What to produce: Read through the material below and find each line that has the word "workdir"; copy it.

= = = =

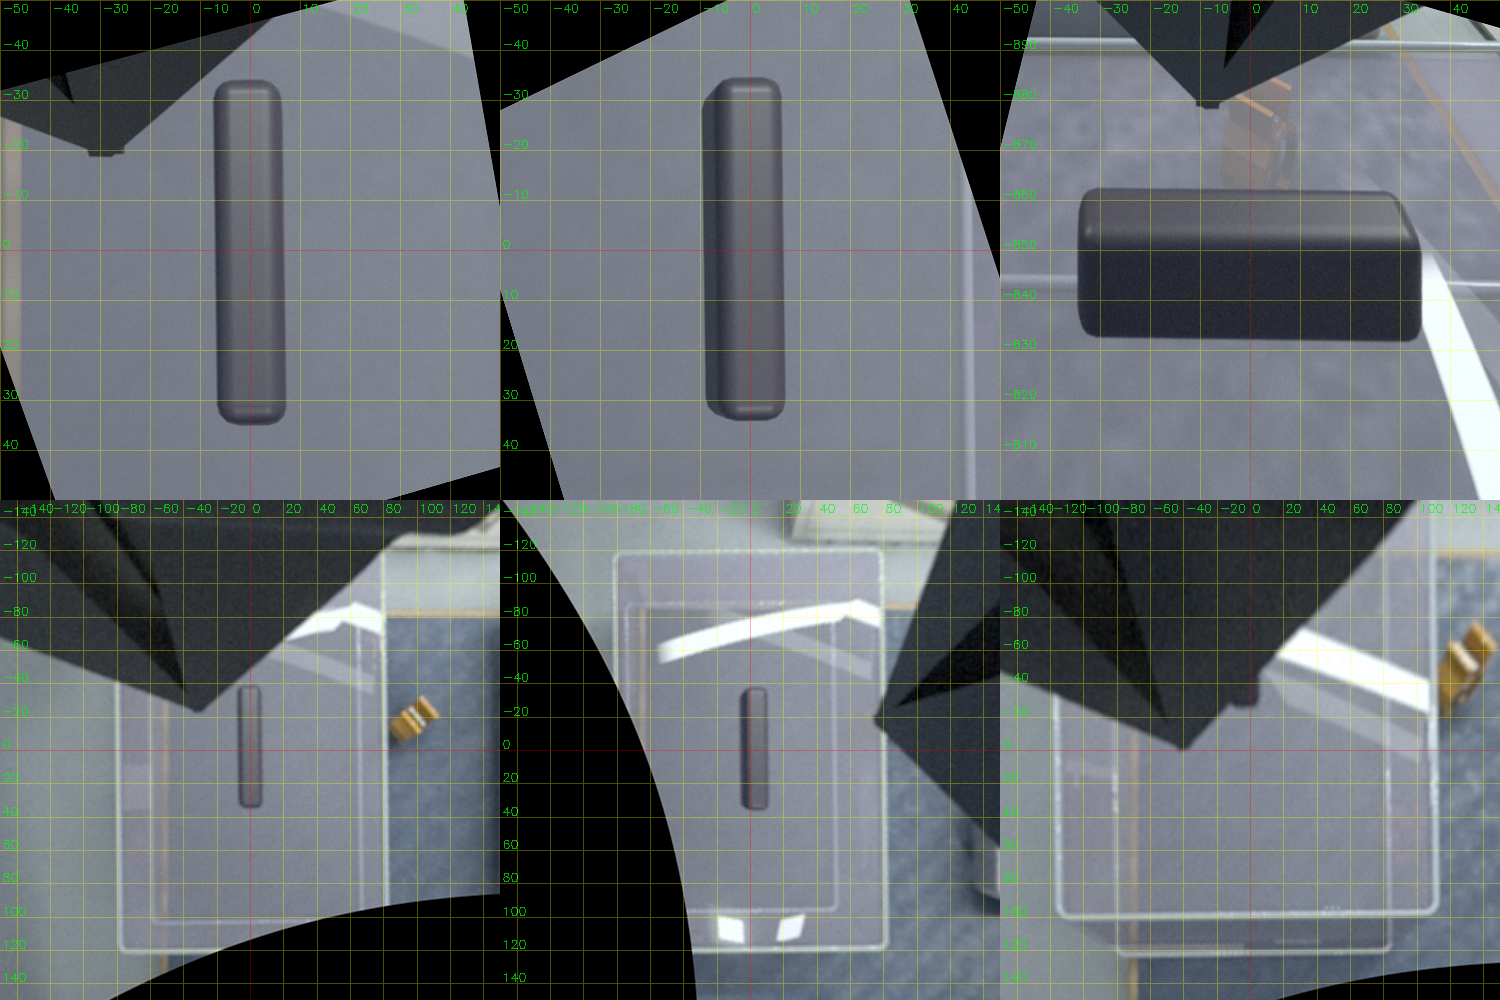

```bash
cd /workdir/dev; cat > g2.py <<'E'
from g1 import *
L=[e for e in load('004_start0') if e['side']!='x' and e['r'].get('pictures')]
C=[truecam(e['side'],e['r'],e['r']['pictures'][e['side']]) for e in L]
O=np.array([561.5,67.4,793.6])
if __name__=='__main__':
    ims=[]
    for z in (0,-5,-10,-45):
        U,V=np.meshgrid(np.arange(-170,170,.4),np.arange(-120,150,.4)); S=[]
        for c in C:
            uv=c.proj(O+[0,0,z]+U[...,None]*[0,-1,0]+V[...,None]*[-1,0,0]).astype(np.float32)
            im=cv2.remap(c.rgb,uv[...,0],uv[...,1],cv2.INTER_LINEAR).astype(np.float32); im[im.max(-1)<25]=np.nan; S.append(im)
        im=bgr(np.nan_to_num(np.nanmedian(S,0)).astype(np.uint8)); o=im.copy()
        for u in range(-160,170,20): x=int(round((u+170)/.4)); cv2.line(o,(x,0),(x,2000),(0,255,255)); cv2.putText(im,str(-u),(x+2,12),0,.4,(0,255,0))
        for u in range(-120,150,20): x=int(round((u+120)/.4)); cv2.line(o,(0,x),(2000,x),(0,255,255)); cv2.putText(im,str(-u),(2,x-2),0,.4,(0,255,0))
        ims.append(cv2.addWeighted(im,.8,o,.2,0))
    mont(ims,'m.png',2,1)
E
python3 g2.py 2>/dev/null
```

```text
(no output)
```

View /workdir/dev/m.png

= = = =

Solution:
cd /workdir/dev; cat > g2.py <<'E'
View /workdir/dev/m.png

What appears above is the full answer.